Drought, Weather Fuel Record Oklahoma Wildfires

United States
A chimney is all that stands in the footprint of a home destroyed by wildfires near Laverne, Okla., on March 12, 2017. Credit: Lucas Jackson, Reuters
A chimney is all that stands in the footprint of a home destroyed by wildfires near Laverne, Okla., on March 12, 2017. Credit: Lucas Jackson, Reuters

Wildfires fueled by gusting winds, hot, dry weather, and desiccated plant life have burned nearly 900,000 acres of Oklahoma so far this year, a record, as well as parts of Kansas and Texas. The blazes have destroyed dozens of buildings and killed seven people as well as hundreds of cattle.

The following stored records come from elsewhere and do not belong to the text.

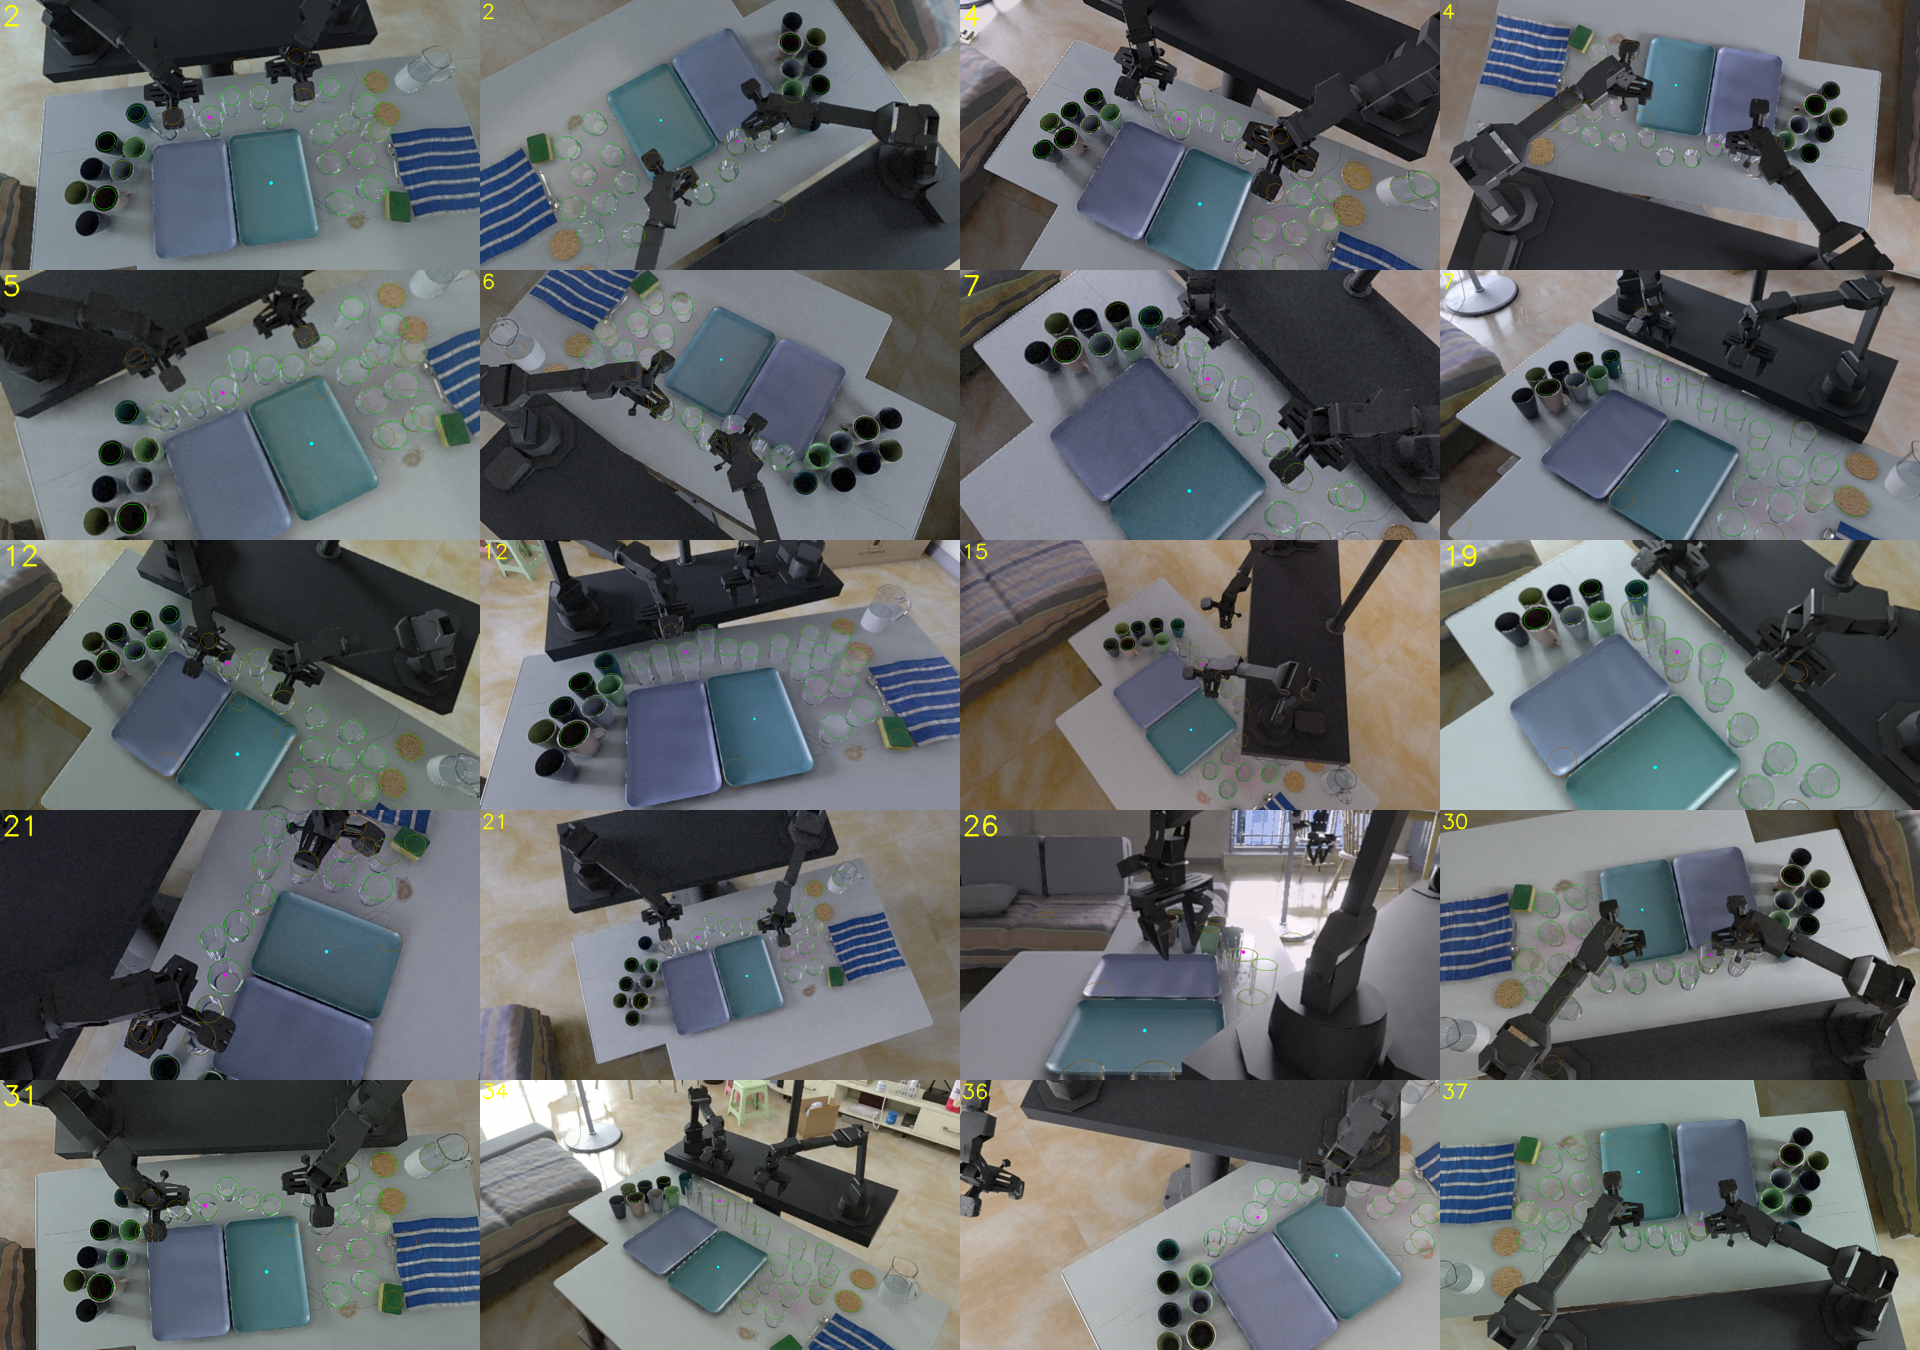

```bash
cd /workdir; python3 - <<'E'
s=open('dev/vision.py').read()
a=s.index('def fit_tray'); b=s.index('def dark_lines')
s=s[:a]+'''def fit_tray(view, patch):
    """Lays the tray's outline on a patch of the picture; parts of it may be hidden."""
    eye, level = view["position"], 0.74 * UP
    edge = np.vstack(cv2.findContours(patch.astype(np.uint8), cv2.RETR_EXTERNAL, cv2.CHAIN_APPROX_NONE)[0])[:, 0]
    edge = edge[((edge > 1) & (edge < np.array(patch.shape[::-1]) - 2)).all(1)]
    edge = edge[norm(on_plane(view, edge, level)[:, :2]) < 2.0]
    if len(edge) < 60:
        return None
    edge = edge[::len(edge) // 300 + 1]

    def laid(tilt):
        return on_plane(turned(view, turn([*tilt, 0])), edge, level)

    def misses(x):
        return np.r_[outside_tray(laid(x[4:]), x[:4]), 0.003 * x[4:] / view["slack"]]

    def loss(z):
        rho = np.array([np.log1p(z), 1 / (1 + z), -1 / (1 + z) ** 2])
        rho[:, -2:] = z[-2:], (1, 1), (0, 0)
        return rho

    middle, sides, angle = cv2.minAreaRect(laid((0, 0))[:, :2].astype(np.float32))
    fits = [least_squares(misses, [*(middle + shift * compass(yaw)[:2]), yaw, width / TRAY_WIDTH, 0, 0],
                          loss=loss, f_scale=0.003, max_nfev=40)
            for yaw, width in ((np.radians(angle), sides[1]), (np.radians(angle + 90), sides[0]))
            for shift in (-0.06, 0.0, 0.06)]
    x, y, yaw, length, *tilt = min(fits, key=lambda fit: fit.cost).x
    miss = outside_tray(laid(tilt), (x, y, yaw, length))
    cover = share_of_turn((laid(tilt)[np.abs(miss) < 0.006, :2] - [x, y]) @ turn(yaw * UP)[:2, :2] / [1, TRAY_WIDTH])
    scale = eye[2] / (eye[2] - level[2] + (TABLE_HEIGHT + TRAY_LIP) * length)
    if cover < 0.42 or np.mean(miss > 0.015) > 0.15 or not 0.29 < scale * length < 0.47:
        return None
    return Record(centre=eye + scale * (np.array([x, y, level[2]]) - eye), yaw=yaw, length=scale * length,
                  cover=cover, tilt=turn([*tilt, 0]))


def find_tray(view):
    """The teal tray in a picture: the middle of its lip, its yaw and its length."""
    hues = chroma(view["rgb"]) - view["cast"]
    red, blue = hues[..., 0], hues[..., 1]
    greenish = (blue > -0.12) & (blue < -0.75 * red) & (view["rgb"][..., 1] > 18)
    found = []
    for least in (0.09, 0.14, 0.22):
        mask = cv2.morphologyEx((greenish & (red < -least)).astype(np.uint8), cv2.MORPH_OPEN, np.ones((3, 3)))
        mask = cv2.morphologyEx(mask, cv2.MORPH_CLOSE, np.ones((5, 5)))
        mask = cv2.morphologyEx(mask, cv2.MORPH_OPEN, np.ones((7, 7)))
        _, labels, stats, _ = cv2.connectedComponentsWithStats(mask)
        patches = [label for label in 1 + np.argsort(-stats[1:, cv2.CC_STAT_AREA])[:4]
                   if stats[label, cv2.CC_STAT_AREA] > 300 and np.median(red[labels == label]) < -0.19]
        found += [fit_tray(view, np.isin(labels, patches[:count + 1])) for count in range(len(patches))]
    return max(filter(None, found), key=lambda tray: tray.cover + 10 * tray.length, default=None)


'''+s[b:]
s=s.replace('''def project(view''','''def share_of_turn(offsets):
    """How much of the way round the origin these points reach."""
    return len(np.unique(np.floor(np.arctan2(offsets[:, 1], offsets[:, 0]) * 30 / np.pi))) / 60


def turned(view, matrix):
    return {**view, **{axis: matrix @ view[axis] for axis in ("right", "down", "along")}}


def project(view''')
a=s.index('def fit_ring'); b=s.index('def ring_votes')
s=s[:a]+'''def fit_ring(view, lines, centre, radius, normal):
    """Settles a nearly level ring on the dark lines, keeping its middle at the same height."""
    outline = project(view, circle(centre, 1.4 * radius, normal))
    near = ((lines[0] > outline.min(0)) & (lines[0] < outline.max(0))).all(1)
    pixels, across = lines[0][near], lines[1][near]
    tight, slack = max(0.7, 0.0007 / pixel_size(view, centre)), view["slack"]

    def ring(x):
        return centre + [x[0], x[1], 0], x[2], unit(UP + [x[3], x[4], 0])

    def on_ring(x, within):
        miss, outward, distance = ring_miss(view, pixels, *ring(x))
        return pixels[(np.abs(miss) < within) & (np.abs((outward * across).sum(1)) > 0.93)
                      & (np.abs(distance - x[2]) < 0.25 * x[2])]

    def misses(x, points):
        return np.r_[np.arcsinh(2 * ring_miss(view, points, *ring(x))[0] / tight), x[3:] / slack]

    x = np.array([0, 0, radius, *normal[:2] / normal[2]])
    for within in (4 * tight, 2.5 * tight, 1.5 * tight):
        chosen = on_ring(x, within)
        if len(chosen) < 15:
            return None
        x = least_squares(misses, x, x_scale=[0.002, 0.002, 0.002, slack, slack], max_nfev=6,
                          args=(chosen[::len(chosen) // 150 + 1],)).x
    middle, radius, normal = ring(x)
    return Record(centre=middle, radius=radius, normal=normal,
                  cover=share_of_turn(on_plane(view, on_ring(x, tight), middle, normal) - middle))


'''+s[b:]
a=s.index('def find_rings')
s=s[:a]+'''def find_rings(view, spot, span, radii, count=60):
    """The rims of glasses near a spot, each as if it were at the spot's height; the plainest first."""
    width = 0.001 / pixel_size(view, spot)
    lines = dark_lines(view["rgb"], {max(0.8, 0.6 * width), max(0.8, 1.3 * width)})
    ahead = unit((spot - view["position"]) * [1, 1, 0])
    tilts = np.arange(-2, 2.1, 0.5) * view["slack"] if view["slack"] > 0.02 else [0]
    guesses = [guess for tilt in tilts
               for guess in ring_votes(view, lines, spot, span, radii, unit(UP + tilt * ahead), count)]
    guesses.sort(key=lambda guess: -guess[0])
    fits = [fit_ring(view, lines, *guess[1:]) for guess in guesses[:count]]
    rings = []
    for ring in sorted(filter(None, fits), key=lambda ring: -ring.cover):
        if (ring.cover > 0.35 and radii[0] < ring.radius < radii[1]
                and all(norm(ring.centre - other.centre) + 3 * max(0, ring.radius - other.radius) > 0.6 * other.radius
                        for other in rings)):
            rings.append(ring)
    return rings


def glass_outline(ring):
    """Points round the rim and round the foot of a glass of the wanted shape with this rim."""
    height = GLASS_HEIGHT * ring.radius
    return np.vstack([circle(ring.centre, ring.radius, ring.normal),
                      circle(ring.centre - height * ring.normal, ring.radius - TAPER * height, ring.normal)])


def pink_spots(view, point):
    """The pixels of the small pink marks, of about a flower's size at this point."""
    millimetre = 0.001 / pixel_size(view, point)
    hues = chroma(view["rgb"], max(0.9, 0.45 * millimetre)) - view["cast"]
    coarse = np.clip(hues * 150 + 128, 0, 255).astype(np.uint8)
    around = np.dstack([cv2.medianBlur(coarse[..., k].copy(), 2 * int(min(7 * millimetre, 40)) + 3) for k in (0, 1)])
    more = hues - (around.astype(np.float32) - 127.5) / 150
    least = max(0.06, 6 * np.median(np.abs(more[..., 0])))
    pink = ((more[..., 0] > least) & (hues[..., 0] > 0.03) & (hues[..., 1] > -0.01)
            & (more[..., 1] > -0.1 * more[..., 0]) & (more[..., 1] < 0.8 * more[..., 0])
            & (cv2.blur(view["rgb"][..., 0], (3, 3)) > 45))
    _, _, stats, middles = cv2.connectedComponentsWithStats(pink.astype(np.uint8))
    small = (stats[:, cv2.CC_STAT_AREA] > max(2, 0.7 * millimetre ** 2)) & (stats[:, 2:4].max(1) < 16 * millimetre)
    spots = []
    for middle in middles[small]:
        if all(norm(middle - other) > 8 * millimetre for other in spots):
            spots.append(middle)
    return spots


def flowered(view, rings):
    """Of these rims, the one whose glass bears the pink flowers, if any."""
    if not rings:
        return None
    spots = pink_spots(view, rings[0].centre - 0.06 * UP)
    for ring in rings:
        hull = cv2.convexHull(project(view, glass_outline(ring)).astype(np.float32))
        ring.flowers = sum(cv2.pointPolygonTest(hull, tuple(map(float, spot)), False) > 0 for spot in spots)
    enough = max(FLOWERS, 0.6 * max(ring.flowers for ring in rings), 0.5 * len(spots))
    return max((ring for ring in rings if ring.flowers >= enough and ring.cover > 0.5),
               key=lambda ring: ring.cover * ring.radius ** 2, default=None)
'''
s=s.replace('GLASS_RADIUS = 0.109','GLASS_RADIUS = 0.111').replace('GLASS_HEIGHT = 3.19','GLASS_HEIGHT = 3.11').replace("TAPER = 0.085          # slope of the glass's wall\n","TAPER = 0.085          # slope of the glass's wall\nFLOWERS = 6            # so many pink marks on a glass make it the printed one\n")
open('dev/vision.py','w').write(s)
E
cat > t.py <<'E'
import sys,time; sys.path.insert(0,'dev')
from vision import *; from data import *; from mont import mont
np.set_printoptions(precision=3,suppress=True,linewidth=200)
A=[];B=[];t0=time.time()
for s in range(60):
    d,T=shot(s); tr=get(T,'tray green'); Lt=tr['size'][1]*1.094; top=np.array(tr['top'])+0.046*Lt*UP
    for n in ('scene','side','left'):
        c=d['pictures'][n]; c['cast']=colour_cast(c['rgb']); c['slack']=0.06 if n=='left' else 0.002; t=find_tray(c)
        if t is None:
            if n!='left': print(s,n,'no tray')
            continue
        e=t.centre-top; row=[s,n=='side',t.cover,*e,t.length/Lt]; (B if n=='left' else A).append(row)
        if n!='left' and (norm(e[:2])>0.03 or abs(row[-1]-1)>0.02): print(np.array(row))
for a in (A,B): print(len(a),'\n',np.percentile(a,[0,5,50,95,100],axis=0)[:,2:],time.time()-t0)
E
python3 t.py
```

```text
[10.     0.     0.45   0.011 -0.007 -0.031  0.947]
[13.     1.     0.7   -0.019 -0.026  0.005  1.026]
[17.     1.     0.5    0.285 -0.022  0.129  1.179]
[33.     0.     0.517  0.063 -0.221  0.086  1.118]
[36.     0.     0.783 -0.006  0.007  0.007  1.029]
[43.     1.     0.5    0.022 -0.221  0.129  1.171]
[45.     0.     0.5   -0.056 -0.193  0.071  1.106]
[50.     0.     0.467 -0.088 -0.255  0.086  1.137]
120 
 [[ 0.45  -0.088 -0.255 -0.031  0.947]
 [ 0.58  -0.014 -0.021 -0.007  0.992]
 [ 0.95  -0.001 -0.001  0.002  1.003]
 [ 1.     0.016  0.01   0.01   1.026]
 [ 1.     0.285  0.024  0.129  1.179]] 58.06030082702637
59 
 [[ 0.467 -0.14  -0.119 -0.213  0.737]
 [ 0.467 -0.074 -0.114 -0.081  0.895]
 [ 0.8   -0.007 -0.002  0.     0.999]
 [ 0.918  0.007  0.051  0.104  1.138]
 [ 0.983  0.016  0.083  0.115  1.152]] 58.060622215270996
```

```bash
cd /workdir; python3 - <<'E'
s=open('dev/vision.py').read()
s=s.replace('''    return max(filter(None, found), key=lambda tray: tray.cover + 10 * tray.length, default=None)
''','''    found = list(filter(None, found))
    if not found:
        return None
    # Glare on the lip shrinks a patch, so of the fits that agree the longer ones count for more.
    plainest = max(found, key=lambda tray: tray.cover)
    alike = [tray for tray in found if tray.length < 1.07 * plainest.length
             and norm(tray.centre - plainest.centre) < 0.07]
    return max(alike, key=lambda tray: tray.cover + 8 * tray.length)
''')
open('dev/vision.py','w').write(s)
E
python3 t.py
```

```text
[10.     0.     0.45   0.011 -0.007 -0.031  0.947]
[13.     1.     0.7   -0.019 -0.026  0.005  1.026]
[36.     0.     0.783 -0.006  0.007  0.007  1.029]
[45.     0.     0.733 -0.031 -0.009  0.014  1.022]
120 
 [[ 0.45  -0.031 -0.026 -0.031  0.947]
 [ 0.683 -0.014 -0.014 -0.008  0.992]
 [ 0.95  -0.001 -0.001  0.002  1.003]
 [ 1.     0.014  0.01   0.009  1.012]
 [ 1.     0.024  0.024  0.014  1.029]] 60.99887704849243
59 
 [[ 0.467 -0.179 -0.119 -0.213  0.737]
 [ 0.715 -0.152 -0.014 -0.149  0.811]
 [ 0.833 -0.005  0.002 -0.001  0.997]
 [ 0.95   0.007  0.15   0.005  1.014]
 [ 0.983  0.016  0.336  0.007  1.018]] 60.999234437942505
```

Late winter and early spring are typically the peak wildfire season for the region, as dry, windy weather arrives before the spring green-up of crops and other plants. But this season has been particularly active because of drought conditions that have creeped up during the winter, driven by record warm temperatures and a lack of precipitation.

Climate change is expected to impact many of the factors, such as precipitation, that can contribute to wildfires. But exactly how it might affect future wildfire risks in the central and southern Plains is an open question, and one that has seen relatively little attention to date.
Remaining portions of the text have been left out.